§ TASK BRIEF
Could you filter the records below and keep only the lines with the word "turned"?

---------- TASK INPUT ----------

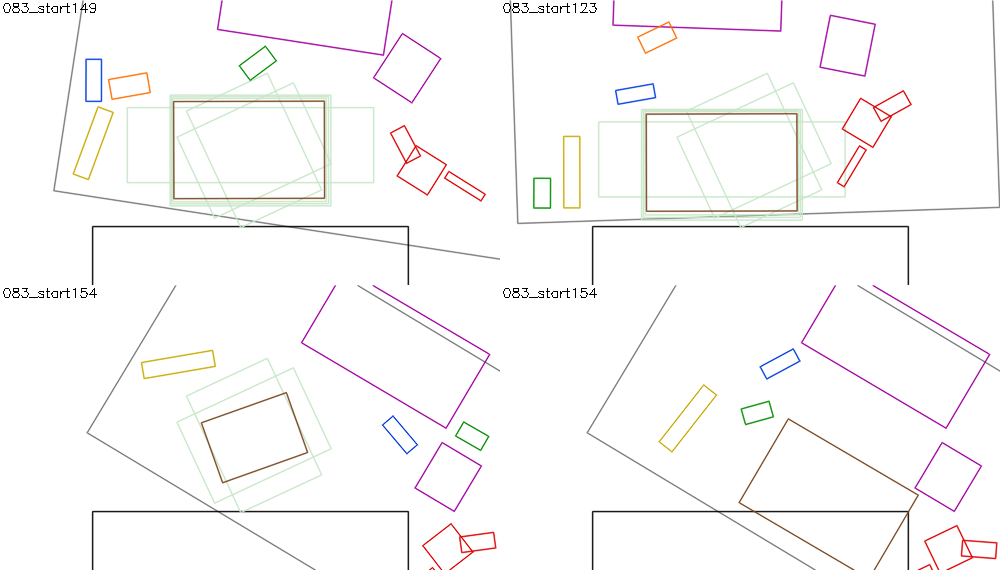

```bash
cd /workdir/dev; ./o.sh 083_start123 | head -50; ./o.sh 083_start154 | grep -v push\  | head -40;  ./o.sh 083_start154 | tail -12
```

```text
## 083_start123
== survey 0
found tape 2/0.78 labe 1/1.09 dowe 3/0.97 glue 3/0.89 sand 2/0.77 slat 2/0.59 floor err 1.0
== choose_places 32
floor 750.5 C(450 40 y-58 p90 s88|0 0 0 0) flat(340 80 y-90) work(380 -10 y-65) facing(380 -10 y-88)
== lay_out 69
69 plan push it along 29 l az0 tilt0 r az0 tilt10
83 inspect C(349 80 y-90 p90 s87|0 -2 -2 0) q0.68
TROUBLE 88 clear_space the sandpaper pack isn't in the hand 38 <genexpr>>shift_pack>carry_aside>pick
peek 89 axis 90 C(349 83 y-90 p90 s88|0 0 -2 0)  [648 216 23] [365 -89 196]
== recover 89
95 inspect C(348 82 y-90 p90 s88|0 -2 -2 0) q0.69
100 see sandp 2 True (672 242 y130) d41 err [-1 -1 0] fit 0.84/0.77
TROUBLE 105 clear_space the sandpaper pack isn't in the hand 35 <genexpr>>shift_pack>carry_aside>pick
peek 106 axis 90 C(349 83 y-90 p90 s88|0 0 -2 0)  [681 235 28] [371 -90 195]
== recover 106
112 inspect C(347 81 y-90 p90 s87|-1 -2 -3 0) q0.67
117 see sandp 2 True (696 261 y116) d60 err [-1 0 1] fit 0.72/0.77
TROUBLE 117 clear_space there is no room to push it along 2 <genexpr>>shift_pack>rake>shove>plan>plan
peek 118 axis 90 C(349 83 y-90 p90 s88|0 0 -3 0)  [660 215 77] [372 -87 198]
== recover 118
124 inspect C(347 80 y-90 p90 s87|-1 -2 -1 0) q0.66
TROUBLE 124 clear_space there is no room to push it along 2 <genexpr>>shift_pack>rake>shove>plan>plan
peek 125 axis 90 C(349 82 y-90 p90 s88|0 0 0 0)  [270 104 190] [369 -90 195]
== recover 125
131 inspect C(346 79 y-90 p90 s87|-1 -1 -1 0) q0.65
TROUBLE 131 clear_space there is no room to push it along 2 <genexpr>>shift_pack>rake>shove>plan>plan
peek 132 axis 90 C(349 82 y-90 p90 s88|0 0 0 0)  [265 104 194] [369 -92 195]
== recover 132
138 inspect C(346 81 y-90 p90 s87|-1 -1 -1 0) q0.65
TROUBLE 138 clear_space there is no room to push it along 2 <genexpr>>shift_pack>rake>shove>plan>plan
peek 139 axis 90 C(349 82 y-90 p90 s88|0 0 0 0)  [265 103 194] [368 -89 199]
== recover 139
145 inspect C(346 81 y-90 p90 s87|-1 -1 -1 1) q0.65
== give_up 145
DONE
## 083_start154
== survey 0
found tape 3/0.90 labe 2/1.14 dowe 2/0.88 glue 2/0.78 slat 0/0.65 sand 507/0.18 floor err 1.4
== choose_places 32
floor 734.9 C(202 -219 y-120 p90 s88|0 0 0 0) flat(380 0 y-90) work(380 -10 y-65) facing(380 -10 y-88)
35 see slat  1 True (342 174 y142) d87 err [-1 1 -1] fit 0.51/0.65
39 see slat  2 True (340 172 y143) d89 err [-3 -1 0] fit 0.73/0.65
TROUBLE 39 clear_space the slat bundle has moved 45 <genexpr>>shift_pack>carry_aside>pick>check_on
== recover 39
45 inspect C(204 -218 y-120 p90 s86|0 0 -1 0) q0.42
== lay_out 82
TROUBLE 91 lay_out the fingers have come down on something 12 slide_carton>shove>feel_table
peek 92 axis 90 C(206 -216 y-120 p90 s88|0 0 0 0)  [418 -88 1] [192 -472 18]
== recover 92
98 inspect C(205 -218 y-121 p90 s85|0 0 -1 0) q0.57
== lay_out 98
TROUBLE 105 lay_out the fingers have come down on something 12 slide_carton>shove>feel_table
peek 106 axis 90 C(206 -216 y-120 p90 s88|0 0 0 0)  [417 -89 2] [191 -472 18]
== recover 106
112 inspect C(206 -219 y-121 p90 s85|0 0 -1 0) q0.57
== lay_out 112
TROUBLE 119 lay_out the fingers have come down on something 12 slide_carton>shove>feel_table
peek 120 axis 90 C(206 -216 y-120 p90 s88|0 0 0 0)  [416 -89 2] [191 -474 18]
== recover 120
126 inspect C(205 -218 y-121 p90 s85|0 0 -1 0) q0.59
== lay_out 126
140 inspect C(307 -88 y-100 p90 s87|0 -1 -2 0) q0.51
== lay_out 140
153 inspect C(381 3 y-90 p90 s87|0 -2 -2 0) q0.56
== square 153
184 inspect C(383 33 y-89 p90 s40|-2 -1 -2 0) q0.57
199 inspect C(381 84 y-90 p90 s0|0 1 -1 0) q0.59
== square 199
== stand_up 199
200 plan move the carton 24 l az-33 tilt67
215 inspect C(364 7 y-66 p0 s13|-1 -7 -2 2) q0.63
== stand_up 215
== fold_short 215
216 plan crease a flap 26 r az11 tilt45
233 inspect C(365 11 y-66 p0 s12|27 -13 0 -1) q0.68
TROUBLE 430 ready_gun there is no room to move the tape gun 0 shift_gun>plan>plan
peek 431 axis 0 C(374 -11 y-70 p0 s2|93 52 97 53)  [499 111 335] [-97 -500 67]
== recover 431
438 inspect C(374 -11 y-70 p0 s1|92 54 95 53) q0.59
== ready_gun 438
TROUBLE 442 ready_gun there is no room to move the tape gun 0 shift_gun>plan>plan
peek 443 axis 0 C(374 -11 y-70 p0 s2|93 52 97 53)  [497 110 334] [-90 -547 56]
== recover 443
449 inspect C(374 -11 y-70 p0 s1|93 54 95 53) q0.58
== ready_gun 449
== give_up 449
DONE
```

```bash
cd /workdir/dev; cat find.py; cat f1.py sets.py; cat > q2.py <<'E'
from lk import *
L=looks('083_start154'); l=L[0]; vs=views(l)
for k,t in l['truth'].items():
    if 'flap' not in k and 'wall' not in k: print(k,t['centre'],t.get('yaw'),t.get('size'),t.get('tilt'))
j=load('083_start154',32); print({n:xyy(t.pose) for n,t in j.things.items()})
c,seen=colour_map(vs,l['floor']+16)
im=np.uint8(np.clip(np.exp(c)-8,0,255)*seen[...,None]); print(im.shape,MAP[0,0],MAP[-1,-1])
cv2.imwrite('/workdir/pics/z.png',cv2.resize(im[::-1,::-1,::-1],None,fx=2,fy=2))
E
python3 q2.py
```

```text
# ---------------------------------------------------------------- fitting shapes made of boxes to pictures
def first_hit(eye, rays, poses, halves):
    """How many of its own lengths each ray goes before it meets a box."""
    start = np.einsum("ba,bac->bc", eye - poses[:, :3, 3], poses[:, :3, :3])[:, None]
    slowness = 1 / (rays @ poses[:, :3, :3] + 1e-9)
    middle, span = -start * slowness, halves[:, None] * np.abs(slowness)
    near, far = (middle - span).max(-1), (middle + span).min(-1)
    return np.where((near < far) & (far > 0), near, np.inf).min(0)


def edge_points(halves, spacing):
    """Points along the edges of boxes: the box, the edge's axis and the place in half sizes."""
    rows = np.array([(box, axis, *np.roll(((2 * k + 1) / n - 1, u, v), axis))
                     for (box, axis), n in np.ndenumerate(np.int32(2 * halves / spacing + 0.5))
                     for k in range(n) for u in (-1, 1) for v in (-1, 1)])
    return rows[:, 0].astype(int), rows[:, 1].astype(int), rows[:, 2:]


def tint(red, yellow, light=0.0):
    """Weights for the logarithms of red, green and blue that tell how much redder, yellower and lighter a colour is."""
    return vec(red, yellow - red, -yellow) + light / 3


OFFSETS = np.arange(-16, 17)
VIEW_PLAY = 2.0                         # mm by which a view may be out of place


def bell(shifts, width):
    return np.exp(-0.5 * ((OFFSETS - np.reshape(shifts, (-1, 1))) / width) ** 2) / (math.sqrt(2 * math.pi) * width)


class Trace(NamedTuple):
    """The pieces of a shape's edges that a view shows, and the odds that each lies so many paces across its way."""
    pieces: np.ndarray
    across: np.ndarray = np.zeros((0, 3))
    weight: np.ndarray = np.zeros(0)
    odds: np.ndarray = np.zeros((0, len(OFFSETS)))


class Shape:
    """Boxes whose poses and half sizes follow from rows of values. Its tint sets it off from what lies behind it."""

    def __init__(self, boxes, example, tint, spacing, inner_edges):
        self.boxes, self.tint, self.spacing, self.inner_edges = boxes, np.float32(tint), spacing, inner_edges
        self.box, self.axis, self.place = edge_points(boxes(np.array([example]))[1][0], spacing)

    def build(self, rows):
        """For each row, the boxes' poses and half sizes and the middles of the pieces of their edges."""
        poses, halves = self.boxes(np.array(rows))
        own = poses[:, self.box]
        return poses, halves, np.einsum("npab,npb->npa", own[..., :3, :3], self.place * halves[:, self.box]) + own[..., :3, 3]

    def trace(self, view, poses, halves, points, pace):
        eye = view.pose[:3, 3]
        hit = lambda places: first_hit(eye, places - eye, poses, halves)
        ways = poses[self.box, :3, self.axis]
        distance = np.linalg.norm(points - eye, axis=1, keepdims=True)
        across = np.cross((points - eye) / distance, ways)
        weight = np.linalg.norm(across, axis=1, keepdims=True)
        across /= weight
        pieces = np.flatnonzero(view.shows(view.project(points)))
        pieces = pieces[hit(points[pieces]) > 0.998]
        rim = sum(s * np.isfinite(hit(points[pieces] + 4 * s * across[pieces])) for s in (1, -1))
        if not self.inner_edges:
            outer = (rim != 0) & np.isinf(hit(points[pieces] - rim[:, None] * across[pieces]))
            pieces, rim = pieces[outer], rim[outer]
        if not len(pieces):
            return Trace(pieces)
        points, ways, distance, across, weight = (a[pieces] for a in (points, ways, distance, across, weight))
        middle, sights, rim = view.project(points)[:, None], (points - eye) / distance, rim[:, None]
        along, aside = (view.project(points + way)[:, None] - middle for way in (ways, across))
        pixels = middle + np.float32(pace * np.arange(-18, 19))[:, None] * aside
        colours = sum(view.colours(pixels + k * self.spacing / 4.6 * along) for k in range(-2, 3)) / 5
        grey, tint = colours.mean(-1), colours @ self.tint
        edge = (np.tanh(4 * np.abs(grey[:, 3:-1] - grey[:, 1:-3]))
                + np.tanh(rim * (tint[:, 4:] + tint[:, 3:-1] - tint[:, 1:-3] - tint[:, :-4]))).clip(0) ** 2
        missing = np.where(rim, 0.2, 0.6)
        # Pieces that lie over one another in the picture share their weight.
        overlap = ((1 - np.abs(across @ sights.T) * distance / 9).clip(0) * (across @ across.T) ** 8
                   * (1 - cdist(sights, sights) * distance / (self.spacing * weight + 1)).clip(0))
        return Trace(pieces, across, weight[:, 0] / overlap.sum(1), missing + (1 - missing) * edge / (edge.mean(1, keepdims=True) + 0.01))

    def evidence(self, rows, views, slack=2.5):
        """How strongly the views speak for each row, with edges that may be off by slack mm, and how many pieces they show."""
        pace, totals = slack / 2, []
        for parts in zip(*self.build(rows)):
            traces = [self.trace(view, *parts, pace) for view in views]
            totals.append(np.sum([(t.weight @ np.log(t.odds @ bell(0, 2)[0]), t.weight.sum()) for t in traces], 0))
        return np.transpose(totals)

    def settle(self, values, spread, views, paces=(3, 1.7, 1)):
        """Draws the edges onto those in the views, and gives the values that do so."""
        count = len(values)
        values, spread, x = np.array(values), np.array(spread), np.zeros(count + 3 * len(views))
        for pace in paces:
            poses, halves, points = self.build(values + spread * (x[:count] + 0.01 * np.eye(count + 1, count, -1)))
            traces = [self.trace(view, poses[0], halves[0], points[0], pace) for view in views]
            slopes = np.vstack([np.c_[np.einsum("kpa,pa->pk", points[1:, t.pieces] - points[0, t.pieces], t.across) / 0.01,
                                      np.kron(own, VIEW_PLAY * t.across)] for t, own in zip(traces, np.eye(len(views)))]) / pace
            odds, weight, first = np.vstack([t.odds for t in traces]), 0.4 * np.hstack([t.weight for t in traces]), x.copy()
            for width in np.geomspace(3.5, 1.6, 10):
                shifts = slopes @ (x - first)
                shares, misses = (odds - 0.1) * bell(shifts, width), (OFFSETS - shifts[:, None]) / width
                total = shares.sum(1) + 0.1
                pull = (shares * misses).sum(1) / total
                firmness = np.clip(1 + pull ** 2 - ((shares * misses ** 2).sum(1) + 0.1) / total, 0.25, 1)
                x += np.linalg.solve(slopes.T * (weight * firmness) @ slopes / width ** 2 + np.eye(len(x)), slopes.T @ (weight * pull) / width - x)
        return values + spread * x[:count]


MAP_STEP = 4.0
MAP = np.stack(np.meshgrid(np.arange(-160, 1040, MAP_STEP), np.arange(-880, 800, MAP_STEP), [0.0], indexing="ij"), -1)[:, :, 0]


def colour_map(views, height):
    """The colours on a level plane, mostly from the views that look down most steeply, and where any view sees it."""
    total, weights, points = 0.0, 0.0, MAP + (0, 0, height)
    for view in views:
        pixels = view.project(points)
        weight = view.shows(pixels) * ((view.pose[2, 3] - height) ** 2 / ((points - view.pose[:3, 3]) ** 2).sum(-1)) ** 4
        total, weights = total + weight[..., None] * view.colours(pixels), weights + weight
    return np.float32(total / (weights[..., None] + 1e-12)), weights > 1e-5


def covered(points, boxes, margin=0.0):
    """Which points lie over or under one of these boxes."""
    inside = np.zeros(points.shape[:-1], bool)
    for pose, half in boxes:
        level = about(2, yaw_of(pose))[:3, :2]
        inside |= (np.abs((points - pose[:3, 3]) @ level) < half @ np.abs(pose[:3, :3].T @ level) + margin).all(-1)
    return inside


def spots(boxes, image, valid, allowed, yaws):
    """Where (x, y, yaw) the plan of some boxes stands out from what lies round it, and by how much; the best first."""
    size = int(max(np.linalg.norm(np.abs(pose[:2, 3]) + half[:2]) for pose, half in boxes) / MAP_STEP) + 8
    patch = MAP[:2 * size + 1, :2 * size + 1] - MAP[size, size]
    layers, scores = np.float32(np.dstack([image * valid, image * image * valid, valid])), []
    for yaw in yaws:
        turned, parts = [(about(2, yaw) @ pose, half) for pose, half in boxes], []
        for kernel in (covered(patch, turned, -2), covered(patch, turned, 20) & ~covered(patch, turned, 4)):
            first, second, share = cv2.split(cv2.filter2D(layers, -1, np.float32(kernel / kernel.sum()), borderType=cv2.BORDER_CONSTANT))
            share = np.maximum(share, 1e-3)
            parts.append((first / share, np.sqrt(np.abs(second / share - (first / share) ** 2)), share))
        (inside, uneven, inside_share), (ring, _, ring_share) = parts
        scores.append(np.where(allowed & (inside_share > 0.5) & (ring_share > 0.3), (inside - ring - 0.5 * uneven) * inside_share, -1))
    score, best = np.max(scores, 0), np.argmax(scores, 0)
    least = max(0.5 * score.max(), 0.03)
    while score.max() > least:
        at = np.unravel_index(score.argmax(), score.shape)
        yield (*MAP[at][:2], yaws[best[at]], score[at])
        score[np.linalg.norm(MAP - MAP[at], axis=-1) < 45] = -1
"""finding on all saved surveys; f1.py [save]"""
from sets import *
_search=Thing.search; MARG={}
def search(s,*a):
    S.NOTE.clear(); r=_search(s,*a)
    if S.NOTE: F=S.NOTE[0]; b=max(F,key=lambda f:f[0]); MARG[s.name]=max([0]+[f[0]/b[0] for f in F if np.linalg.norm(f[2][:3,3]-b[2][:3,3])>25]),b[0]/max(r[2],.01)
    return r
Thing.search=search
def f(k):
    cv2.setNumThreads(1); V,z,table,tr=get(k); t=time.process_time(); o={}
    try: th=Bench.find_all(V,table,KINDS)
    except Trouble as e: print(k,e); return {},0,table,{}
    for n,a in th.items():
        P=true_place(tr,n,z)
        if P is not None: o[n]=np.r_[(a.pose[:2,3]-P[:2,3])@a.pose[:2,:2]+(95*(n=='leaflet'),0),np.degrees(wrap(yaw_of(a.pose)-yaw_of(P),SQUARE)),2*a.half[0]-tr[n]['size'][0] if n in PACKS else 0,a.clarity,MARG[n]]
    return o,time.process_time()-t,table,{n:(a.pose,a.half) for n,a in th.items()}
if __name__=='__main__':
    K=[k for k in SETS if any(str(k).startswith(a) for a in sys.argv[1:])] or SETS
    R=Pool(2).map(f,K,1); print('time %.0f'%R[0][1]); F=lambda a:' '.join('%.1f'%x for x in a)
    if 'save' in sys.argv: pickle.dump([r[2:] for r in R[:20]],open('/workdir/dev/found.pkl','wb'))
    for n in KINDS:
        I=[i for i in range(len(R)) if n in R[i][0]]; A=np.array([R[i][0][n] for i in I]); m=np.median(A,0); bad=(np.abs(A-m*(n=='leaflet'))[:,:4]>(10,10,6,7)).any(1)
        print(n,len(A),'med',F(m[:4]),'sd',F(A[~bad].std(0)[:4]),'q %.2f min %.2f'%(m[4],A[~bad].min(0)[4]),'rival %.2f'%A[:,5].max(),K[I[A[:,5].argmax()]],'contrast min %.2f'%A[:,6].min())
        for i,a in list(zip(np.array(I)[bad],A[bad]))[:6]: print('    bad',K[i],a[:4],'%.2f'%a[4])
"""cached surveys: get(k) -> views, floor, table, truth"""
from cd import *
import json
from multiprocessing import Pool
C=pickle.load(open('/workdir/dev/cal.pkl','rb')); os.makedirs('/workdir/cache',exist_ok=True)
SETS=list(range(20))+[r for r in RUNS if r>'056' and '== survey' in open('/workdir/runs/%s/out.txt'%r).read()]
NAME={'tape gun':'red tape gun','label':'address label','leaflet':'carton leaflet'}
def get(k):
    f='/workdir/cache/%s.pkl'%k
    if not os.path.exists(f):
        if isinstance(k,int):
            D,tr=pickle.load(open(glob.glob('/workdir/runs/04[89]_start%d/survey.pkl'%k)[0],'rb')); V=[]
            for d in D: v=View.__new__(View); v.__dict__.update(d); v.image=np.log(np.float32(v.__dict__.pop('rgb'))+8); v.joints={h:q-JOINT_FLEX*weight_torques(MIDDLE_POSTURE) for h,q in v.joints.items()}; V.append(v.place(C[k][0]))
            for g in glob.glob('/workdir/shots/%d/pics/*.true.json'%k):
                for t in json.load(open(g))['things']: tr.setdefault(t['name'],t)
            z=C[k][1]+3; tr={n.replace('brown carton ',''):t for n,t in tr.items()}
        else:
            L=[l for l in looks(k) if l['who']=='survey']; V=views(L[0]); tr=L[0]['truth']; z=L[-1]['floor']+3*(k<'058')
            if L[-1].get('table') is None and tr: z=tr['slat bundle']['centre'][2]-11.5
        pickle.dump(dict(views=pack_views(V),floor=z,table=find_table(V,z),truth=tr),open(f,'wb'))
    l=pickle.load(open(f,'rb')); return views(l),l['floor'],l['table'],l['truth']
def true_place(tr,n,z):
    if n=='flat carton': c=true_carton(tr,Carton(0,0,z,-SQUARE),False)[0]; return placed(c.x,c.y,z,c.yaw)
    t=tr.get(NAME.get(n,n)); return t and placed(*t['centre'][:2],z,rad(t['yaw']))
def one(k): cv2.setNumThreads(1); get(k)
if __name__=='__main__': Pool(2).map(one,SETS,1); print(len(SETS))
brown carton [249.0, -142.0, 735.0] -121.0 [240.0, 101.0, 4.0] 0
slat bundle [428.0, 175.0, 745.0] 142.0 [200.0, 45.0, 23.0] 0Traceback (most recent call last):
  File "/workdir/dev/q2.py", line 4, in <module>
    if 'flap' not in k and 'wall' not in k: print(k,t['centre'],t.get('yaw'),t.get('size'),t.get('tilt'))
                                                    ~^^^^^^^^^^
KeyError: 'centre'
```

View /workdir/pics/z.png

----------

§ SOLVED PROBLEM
        turned, parts = [(about(2, yaw) @ pose, half) for pose, half in boxes], []
        for kernel in (covered(patch, turned, -2), covered(patch, turned, 20) & ~covered(patch, turned, 4)):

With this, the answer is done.